At ten o’clock on a Wednesday morning, the streets of Austin are deserted.

While some neighborhood windows are upholstered with sheets, many others are boarded-up. Nearly every one of the town’s single-story homes has a ‘No Trespassing’ sign out front. Rusted air conditioners and lawn mowers litter the yards, and tattered lounge chairs and children’s bicycles lie overturned at the curb. Downtown, just past the railroad tracks, empty shops line the short four blocks of Main Street.

Up the road – a quick right turn off U.S. Highway 31 – the Austin Medical Center sits in an open parking lot. On the right side of the building is a covered walk-up window to the city’s needle exchange program. Inside the lobby, a colorful bulletin board displays Austin’s success stories: Chancela Key, guitar player, sober since 2013. Michelle and Arnold Angelea, husband and wife, sober since 2014. Dora Wilson, grandmother, sober since 2015.

In the heart of a town that has dealt with unthinkable tragedy, theirs are the faces of hope.

It’s been over a year since Scott County was hit with one of the most devastating HIV epidemics in national history. In a town of barely 4,000 people, almost 200 cases were diagnosed in 2015, a rate more commonplace in sub-Saharan Africa. At its peak, officials diagnosed over 20 new cases a week, almost all of them stemming from intravenous drug use.

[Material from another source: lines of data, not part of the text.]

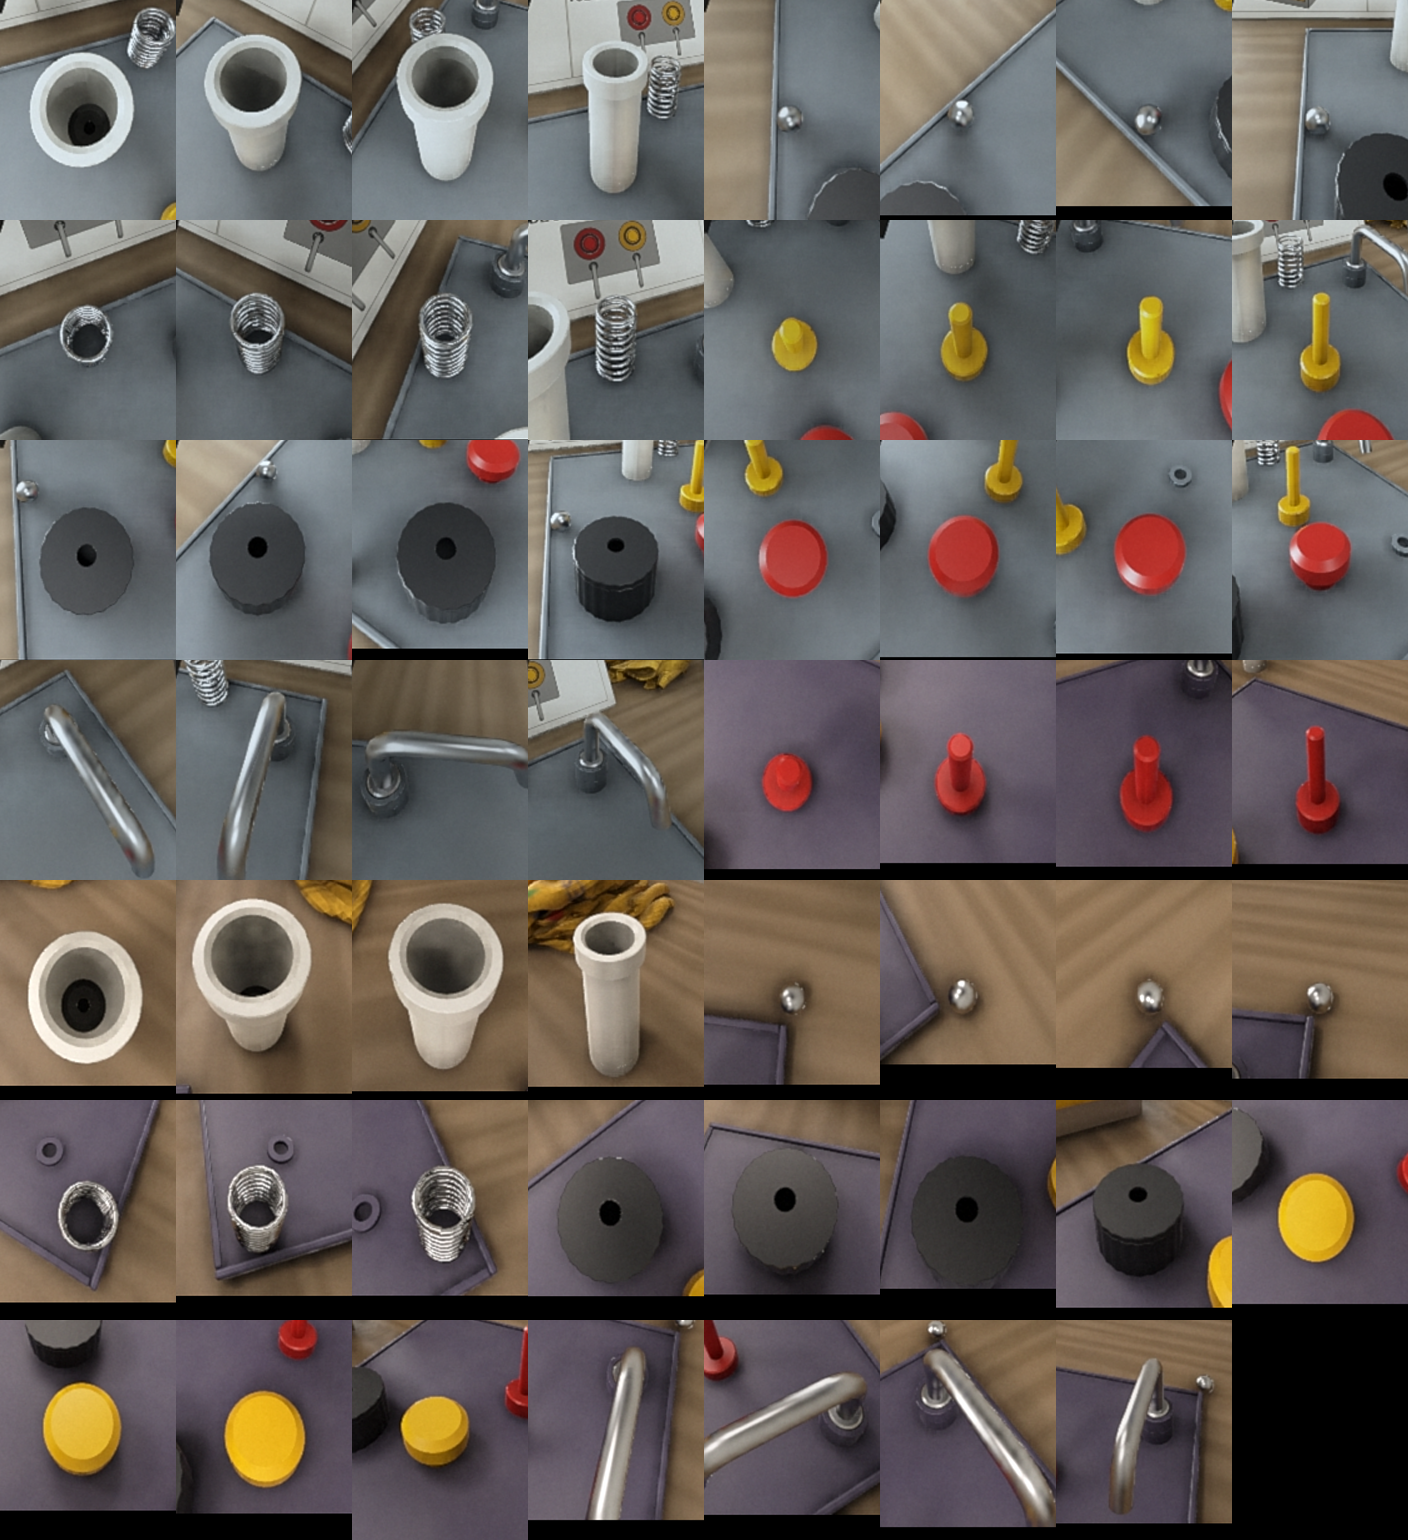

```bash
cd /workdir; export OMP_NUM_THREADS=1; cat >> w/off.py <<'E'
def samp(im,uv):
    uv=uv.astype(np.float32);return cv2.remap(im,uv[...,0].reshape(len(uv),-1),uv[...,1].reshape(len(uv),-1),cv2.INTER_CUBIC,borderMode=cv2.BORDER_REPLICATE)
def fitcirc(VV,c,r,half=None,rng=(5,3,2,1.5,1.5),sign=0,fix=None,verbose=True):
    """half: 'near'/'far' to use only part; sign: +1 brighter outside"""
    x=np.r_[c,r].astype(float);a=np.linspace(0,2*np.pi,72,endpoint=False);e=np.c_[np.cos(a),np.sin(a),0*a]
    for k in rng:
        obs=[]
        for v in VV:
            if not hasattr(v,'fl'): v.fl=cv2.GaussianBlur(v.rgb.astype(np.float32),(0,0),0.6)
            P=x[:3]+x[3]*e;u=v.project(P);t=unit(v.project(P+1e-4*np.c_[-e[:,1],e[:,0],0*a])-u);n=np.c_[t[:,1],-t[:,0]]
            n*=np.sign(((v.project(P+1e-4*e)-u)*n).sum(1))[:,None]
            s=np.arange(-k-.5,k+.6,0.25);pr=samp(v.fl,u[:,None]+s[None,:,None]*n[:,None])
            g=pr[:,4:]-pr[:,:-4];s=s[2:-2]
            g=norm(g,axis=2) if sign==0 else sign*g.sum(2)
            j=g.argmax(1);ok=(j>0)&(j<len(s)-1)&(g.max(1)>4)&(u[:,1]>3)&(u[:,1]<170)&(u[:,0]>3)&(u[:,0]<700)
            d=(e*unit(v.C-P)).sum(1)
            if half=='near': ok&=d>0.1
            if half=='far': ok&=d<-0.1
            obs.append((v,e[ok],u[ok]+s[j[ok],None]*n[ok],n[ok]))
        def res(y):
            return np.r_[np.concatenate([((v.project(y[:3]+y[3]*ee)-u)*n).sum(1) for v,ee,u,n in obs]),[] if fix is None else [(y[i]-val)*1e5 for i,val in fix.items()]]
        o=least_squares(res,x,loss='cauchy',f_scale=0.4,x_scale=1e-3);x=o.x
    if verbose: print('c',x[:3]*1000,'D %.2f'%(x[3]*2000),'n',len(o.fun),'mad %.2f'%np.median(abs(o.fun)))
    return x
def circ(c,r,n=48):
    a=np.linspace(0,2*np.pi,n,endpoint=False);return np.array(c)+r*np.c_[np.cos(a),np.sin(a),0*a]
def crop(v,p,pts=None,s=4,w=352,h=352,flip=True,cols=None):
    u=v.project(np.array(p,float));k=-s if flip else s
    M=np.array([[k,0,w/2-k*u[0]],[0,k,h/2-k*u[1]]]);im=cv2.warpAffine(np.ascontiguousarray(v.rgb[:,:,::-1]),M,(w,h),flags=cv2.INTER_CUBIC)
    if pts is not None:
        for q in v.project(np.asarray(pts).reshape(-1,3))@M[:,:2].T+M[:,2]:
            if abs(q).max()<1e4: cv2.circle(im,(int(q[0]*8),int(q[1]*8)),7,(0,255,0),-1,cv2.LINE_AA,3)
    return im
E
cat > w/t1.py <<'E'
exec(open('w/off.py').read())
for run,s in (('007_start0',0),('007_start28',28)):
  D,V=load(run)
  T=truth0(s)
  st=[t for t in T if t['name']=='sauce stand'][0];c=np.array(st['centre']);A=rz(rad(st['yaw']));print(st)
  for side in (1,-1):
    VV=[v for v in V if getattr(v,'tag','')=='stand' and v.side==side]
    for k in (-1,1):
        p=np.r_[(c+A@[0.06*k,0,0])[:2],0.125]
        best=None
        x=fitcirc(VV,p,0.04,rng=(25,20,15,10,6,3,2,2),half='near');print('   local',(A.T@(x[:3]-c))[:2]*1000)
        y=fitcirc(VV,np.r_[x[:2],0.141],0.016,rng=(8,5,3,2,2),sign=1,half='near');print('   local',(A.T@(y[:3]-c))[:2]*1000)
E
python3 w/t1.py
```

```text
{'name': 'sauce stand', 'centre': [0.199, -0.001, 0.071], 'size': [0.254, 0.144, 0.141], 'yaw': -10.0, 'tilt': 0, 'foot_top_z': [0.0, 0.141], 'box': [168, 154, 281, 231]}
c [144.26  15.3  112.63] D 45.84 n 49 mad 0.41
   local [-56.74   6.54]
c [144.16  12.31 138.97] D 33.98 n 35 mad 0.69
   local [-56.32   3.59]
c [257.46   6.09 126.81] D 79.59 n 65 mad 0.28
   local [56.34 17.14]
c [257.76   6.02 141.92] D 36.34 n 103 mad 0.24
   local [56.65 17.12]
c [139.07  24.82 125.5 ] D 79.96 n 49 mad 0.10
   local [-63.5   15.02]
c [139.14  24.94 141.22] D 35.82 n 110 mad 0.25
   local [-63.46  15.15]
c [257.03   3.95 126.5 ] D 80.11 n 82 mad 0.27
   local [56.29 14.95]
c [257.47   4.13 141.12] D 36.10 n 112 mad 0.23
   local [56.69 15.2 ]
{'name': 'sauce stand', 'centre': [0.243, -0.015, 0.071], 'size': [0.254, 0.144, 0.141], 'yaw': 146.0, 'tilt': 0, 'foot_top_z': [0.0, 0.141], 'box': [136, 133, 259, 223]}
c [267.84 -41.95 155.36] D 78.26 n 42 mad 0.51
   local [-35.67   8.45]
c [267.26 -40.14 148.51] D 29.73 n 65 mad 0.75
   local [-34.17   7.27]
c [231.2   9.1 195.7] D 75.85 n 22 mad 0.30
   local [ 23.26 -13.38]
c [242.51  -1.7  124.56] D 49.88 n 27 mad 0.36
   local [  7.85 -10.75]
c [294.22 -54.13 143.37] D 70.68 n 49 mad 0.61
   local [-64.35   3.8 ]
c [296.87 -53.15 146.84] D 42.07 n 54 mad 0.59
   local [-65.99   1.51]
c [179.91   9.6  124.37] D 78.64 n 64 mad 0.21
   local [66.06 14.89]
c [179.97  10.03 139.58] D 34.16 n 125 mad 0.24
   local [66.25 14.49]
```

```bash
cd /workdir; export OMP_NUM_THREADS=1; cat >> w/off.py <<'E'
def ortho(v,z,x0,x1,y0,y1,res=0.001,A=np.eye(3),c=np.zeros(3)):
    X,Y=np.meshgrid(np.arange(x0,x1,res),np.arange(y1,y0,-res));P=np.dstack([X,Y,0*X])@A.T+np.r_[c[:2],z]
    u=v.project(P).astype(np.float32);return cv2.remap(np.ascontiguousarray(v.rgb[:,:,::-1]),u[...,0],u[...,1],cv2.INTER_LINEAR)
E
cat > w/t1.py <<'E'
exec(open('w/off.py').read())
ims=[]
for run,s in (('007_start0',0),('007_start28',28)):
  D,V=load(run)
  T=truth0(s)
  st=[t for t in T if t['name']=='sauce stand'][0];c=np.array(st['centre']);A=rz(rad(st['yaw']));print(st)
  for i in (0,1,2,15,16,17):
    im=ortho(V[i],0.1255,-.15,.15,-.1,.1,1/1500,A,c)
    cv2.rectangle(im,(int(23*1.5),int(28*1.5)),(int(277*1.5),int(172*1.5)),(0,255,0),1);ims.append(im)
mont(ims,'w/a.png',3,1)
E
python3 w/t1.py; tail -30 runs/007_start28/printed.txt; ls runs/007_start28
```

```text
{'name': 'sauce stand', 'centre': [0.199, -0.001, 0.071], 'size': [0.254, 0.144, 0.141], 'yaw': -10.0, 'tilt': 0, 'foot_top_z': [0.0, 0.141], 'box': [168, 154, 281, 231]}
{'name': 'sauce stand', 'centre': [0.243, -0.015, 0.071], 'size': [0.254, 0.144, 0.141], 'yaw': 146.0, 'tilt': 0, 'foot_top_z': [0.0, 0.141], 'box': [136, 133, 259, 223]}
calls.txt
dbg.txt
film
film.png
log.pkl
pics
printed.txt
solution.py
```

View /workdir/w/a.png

The small factory town didn’t have the medical or social resources it needed to fight the massive epidemic. The local Planned Parenthood – the county’s sole HIV test provider – was shut down by the state the year before after widespread protests and state budget cuts. The nearest HIV and STD clinic was 25 miles south in Clark County. No plan was in place on how to stop the spread of HIV in a community riddled with drug addiction and prostitution.

It was a battle no one was prepared to fight. But now, almost two years after the initial outbreak, local physicians and community leaders can pause – if only for a moment – to look back from higher ground.

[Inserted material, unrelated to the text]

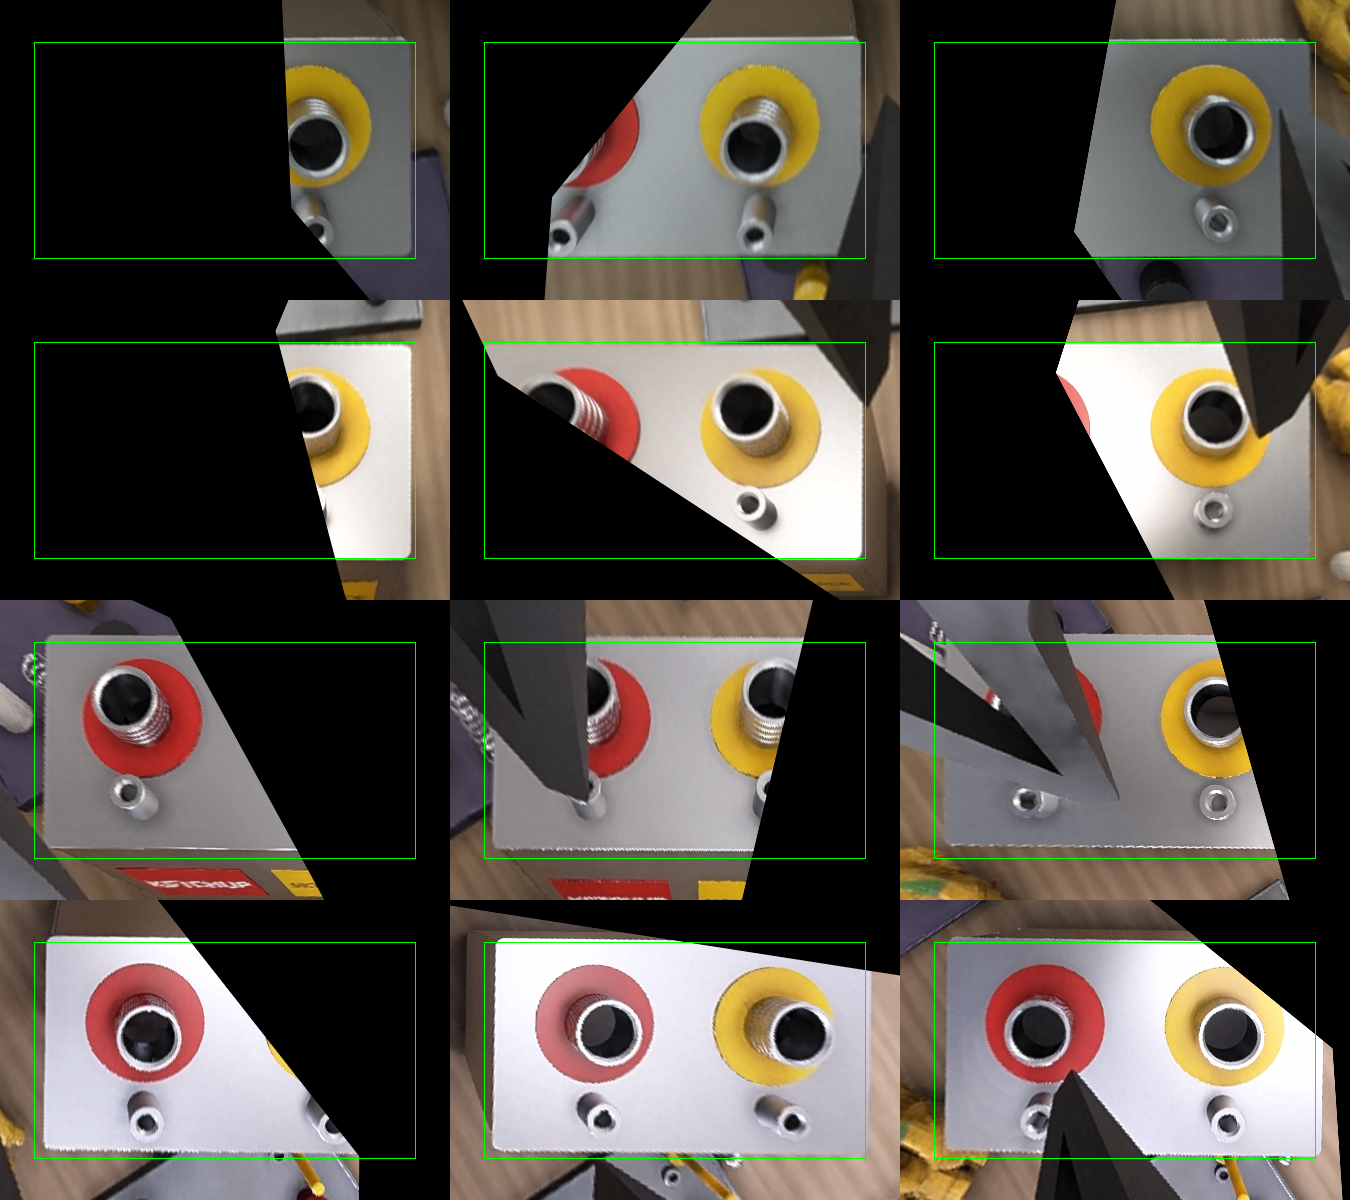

Scott County Public Health Nurse Brittany Combs’ office is a curious mix of storage closet and exam room. Boxes of EasyTouch insulin syringes and red biohazard containers are stacked high against the walls. Plastic tubs of prenatal vitamins, acetaminophen and body lotion fill a storage closet by the corner. Like a medical Vanna White, Brittany gestures toward the packages of alcohol prep pads and vials of sterilized water she hands her patients each week.

Browsing through rows of bins, Brittany pulls out various sizes of packaged needles. She explains how certain users prefer a higher gauge depending on their substance choice. Regular users who are injecting up to 20 times a day get 140 needles to get them through the week.

Out in the parking lot, she pops open the back of a white Dodge SUV. Bags of needles, wound care and Naloxone overdose kits are packed so tightly she has to try twice to shut it.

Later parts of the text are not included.